Refugees learn about American history, and arcade games

Refugees learn about American history, and arcade games

Refugee clients and staff of Catholic Charities, Diocese of Camden, pose for a photo at the Constitution Center in Philadelphia on June 10. The group spent the day learning about American history and culture.
Photo by Mary McCusker

The sweltering heat and early morning hours did not put a damper on the excitement of the 33 refugee clients who gathered in the parking lot of the Camden office of Catholic Charities on June 10.

Children, teens and several adults from Myanmar, Syria, Uganda, Pakistan, Eritrea and Afghanistan eagerly formed lines behind the three vans which would be taking them into the nation’s first capital – the historic city of Philadelphia.

Patrick Barry, the Refugee Resettlement Program director, enthusiastically greeted the group and explained the agenda for the day: Liberty Bell, Constitution Center, Franklin Square and then “a surprise” at the end — which generated even more excitement.

Ten youngsters quickly seated themselves in one of the vans. Shy at first, they were chattering away in English as soon as the van took off.

Jeffrey Kates, a staff member for the Veterans’ Assistance Program, drove one of the vans. “What music should we listen to on the way?” he asked. One Burmese boy in the back of the van cried, “Please play country music!” sparking a heated outcry among the young passengers. His request was met with many laughs and protests, and Katy Perry was ultimately chosen for the first portion of the ride.

A moment of silence fell among the passengers as the van made its way across the Benjamin Franklin Bridge. The early morning light streamed through the towers of the bridge, revealing the entirety of the Philadelphia skyline set against a backdrop of blue. Once all eyes fell upon the sight, out came the smartphones, as many started taking pictures and videos of the majestic view. Others simply stared, wide-eyed with their faces pressed against the window. The silence was soon broken when a girl shouted and pointed, “William Penn!” and heads turned toward the statue atop City Hall.

The vans were reunited at the first stop of the day: the Liberty Bell. “I learned about this in school and I’ve seen pictures,” said one teenage girl waiting in line, “but I’ve always wanted to see it with my own eyes.”

The youngsters had learned speak English to near-proficiency, but they practiced reading the various displays and historical facts about the Liberty Bell aloud to one another. Two brothers argued over the correct pronunciation of “emancipation.” Others dashed toward the Liberty Bell itself, excitedly bouncing on their toes while waiting in line for their turn to get a picture in front of it.

After exploring Franklin Park, which was decorated for the Chinese Lantern Festival with handcrafted lanterns, a 200-foot Chinese dragon and designs of fish, lions, pandas and mythical creatures, the group was relieved to make its way into the air-conditioned Constitution Center, where they were able to learn about the greatest formal vision of human freedom in history, the United States Constitution.
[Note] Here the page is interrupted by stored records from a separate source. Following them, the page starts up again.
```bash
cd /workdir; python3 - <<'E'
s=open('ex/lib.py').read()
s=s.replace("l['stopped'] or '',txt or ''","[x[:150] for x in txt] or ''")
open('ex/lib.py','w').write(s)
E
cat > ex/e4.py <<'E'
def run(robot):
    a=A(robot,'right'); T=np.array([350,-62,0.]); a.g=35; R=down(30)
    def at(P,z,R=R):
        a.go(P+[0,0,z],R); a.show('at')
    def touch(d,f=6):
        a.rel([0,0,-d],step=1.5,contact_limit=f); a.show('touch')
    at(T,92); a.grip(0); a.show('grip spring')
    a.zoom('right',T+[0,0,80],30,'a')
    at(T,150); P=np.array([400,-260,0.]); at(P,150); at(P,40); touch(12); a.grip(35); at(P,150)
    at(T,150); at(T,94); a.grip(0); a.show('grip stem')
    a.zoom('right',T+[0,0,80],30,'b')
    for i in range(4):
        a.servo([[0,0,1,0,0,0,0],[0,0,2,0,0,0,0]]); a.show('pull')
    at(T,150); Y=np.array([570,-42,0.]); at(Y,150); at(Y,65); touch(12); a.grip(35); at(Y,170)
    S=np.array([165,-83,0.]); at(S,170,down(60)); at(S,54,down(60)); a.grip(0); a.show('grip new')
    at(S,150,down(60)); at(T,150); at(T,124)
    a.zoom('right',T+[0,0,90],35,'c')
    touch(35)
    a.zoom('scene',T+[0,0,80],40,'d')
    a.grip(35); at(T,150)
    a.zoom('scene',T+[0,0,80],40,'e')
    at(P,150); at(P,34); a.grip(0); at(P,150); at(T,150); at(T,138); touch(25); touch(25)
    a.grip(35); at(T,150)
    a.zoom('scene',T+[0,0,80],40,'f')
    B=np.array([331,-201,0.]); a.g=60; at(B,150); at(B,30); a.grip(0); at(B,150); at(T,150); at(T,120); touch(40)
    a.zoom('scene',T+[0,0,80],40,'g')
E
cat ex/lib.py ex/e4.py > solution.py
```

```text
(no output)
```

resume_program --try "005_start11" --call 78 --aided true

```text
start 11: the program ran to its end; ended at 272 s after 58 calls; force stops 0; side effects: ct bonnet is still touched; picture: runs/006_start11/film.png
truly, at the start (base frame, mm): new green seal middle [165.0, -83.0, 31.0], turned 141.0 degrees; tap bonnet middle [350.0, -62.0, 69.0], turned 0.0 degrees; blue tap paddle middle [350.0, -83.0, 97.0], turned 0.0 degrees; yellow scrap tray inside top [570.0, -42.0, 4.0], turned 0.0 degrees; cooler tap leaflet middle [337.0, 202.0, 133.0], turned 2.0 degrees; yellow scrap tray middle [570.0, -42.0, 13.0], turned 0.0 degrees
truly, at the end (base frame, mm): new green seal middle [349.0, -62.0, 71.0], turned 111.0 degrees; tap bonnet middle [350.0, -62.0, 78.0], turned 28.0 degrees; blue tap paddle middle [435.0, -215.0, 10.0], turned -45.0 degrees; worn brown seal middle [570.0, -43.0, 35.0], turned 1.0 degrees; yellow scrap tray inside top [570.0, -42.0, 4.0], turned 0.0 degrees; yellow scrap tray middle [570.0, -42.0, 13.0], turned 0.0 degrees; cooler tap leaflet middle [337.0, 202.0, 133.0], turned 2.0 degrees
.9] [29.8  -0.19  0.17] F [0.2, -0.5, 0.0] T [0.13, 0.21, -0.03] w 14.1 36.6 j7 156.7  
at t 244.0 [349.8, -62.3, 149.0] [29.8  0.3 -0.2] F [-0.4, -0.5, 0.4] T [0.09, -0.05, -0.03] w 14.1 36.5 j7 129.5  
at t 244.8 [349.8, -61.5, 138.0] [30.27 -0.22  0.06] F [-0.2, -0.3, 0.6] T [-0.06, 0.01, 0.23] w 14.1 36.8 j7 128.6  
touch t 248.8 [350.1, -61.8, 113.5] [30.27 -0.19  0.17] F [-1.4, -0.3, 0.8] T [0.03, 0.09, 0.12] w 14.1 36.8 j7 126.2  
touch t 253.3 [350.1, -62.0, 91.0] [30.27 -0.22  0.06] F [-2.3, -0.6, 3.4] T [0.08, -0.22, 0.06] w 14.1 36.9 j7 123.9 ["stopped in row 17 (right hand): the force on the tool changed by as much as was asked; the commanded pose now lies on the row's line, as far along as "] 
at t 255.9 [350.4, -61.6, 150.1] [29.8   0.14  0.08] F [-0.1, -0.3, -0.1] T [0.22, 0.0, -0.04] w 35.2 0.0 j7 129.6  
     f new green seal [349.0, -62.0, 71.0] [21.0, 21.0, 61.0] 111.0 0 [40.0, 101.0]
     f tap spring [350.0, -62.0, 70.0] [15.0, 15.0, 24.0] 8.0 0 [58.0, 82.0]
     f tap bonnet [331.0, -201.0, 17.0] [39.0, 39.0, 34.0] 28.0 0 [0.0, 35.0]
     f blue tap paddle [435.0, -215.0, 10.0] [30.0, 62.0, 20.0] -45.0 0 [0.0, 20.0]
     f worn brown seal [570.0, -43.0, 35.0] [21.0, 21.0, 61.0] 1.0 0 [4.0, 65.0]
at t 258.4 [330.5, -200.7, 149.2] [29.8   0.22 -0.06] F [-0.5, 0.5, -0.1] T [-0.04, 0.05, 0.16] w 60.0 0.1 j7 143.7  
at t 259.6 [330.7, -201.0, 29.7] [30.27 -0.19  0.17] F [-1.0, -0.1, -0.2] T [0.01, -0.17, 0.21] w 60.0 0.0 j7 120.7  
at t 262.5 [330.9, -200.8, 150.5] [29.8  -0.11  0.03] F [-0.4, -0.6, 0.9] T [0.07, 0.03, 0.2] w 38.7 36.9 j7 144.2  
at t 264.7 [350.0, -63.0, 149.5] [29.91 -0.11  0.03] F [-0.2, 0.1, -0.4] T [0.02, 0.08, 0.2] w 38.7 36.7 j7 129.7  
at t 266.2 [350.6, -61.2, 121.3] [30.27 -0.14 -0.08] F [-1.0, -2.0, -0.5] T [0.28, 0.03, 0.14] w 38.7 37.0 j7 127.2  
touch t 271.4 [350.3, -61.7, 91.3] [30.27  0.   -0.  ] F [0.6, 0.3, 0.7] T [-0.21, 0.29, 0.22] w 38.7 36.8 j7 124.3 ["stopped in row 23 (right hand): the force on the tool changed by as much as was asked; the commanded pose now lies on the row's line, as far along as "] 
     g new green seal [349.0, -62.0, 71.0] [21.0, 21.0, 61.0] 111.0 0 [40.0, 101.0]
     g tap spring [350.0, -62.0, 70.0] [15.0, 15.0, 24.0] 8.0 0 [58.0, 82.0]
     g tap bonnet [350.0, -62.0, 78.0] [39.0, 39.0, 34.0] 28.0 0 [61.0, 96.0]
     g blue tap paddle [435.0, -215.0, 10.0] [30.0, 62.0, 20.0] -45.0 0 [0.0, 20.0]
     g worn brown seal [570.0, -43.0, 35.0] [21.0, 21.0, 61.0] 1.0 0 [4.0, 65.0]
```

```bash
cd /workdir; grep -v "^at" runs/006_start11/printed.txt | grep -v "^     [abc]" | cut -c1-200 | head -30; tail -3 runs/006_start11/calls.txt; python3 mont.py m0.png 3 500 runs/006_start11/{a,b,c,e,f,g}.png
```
There, they joined other groups and field trip classes, and watched a multimedia theatrical production, “Freedom Rising,” about the founding and history, along with all the highs and the lows, of the United States. Immersed in the story of “We the People,” they listened and watched intently, and then explored a labyrinth of interactive exhibits and displays. They then meandered toward the “Signers’ Hall,” which features 42 life-size, bronze statues of the Founding Fathers, with whom the refugees, young and old, were thrilled to pose with for pictures.

Next came the final event of the day — the much-anticipated “surprise” — which turned out to be a trip to Dave and Busters. The group ate lunch overlooking a perfect view of the Delaware River. When Patrick Barry announced that the venue also included an arcade for both teens and adults, the excitement was uncontainable.

After receiving their game cards from Barry, the younger ones darted toward the arcade. Some had never been to one before, but they quickly picked up on the huge variety of games after catching a glimpse of the prize room. One hour flew by, and the refugee staff helped them exchange their tickets for trinkets, toys and small electronics.

The day ended around 4 p.m., and a very happy group of refugees packed back into the vans.

Noted Barry, “Today was an example of one of the many ways that my staff and I try to introduce our refugee clients to American culture, while giving them a chance to get out into the community and have some fun at the same time.”